The following model shows that the benefits from government policy can be affected by differences between entrepreneurs' expectations for government policy and the actual policy enacted. This model is not meant to represent a real economy in all its complexity; rather, it illustrates an idea using a few simple, standard tools of economic analysis.
Suppose that entrepreneurs in an economy can invest in either capital for producing consumer goods or capital for producing machinery. Since resources are limited, the economy faces a tradeoff between the production of consumer goods and the production of machinery. This tradeoff is captured in a production possibility frontier. In the graph above, the production possibility frontier (PPF) is the curved boundary of the green region.
Suppose that entrepreneurs' investments in production must be made before government policy is actually enacted, and these investments, once made, cannot be changed. To determine whether to invest in producing machinery or consumer goods, entrepreneurs need to make a judgement about the future price of machinery relative to consumers goods. Given his or her expectation for this price and his or her particular skills, each entrepreneur will decide what kind of investment to make. Thus entrepreneurs' expectations about policy will determine investments.
Consumption choices also depend on the price of machinery relative to consumer goods. Assuming that consumer goods and machinery can be freely traded, the consumption point will be the utility-maximizing point on a budget line passing through the production point and having slope equal to the world price (net of any tariffs or duties) of machinery relative to consumer goods. The ability to consume at points on this line that are beyond the production possibility frontier indicates the potential benefits of trade opportunities.
A policy initiative to liberalize tariffs on consumer goods represents a shift in the price of consumer goods relative to machinery.

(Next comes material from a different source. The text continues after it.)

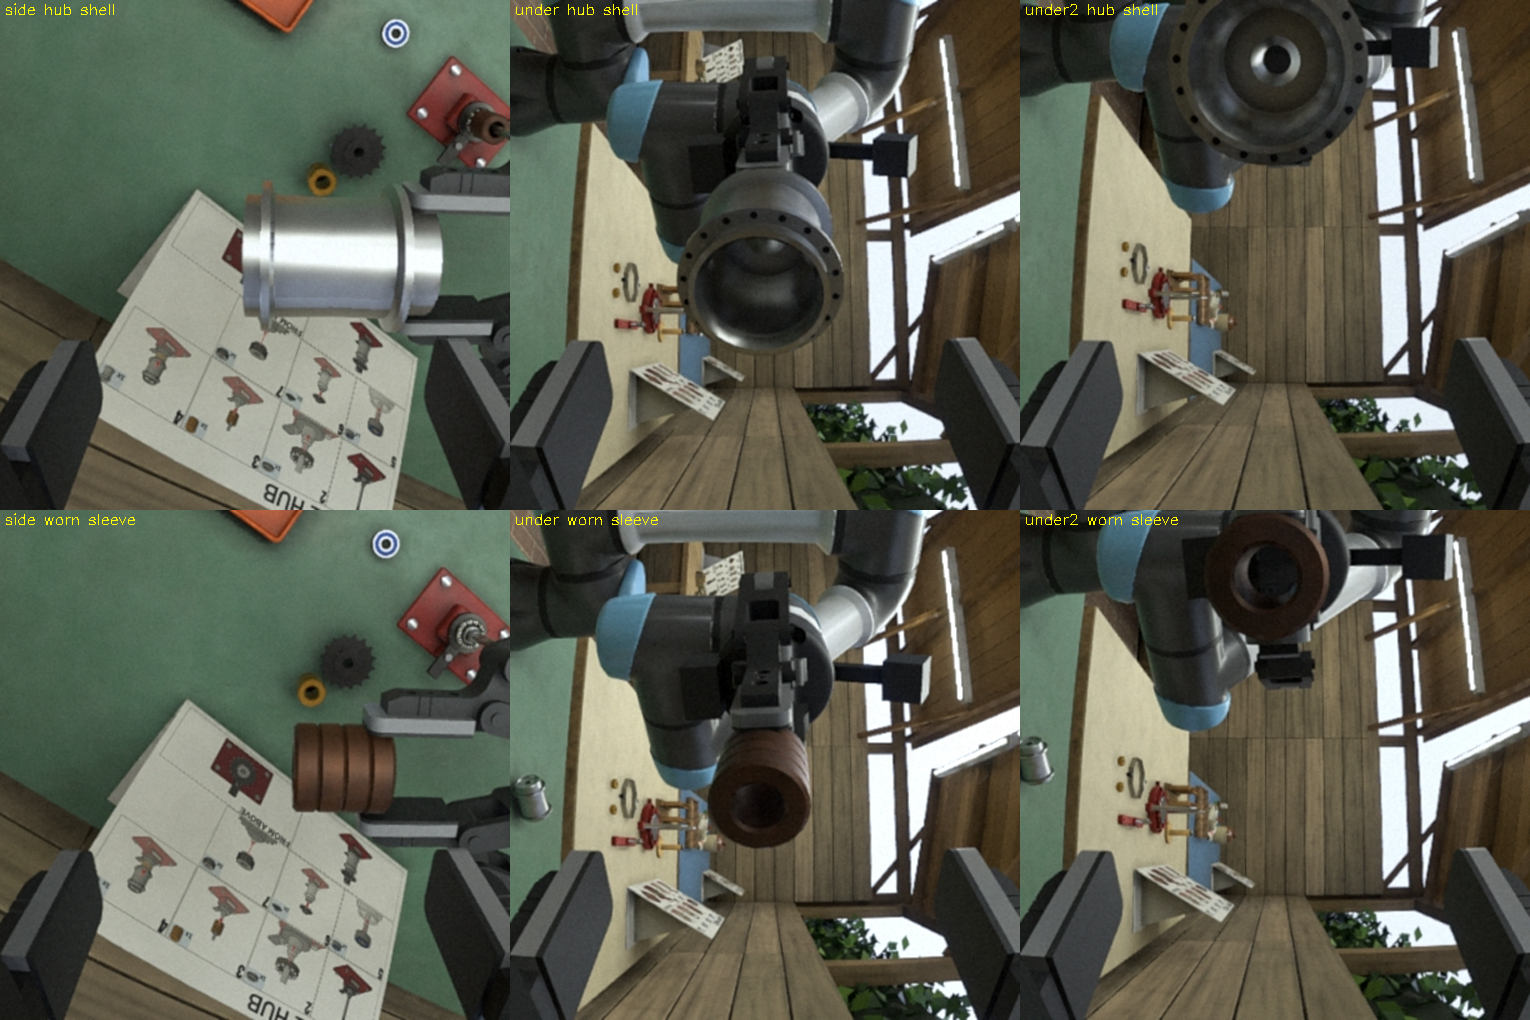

If the government fails to communicate to entrepreneurs what the new policy will be, or if entrepreneurs do not believe the government's policy pronouncement (perhaps because they have been deceived in the past), the policy initiative will not deliver the full benefits that it might have. In particular a reduction in the price of consumer goods relative to machinery means that the slope of the budget line in the diagram above will increase. Utility will increase if the production of machinery increases. But the production of machinery may not increase to the optimal extent if entrepreneurs had not expected the government to pursue the policy that it actually did.
The policy scenario is based on the model above. For the numerical values, the algebraic example of the model is solved for p varying from 2 to 3, and a=100 and b=0.03.